À l’occasion de la journée internationale du rein, la Maison d’arrêt et de correction de Ouagadougou accueille une campagne de dépistage. Organisée par la Société Burkinabè de Néphrologie (SOBUNEPH), cette campagne sera marquée par des séances de sensibilisation et de dépistage liées à la santé des reins. Le top départ a été officiellement donné ce mardi 16 décembre 2025, au sein dudit établissement pénitentiaire.

« Vos reins vont-ils bien : la détection précoce protège la santé des reins », c’est sous ce thème que se tient l’édition 2025 de la journée internationale du rein. Pour l’occasion, le Société Burkinabè de Néphrologie a bien voulu mener des actions sur le terrain. En collaboration donc avec la Direction générale de l’administration pénitentiaire, notamment la direction en charge de la santé et de l’action sociale, elle a initié une campagne de dépistage au sein de la MACO.
L’idée est de mener des opérations de prévention et venir en aide à d’éventuels personnes atteintes de maladies reinales dans cet établissement carcéral. Quatre jours durant, cette campagne sera jalonnée deux grandes activités, notamment des séances de sensibilisation ; et du dépistage, à savoir des examens d’urine (bandelette urinaire), des prises de constantes (poids, taille, pression artérielle), une glycémie capillaire et des examens de sang. De l’avis de Dr Karim Traoré, directeur de la santé et de l’action sociale au sein de la Direction générale de l’administration pénitentiaire, la séance de sensibilisation entend toucher plus 2000 détenus, et 800 pour celle du dépistage.

« Nous avons des médicaments à disposition, et les médecins qui vont travailler durant cette campagne de dépistage pourront prescrire. Et pour besoin, nous pourrons servir dans ces stocks que le ministère en charge de la justice met à disposition pour l’occasion. Aussi, lorsqu’il sera question de d’évacuer ou de référer des patients vers des CHU, nous avons avec nous une bonne équipe de néphrologues qui vont les accueillir et accompagner convenablement », s’est-il voulu explicite.

P. François Kissou, médecin néphrologue au Centre Hospitalier Universitaire (CHU) de Tengandogo, a rappelé le bienfondé d’une telle campagne. Pour lui, le thème de chaque édition de la journée mondiale du rein est lié le plus souvent au dépistage précoce de la maladie reinale chronique. C’est une maladie qui, au stade avancé, devient plus compliquée à gérer en terme de prise en charge et de pronostic vital ; d’où la nécessité de se faire dépister très tôt. Et le choix de la MACO, selon lui, s’explique du fait que les populations carcérales constituent l’une des plus vulnérables de notre société.

En rappel, cette campagne de dépistage et de sensibilisation est placée sous le parrainage de Maître Edasso Rodrigue Bayala, ministre de la Justice et des Droits humains, chargé des Relations avec les Institutions, Garde des Sceaux. Représenté à cette cérémonie de lancement par son chargé de mission, Yobo Geoffroi, ce dernier a confié que les détenus sont dans des conditions qui les mettent dans un état de vulnérabilité.

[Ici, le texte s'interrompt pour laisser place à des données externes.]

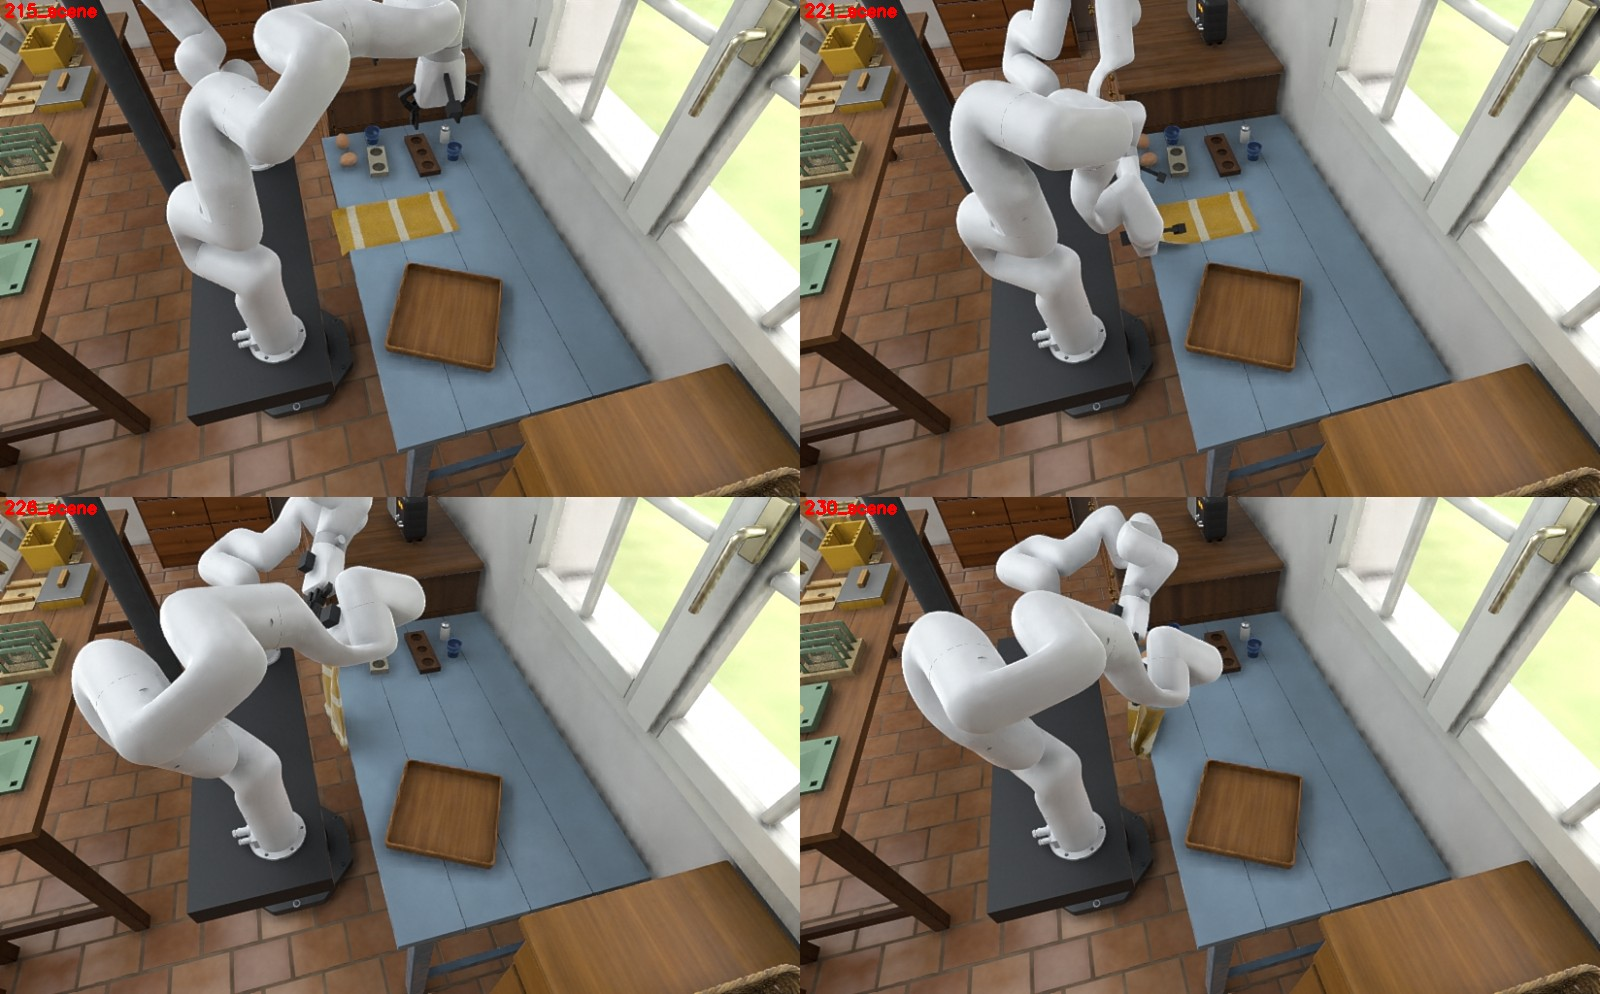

C’est la raison pourquoi, à l’en croire, le ministère a décidé d’accompagner cette initiative de la Société burkinabè de néphrologie.

Présent à cette cérémonie, le directeur de la MACO, l’inspecteur de sécurité pénitentiaire principal, Vincent Conombo, s’est dit ravi d’accueillir une telle initiative au sein de son établissement pénitentiaire. Pour lui, dans la gestion d’une population carcérale, les questions de prises en charge sanitaire constituent un élément important. Cela dit, il a tenu à renouveler sa gratitude à l’endroit de la SOBUNEPH pour le choix porté sur la MACO. La campagne s’étend jusqu’au 19 décembre prochain.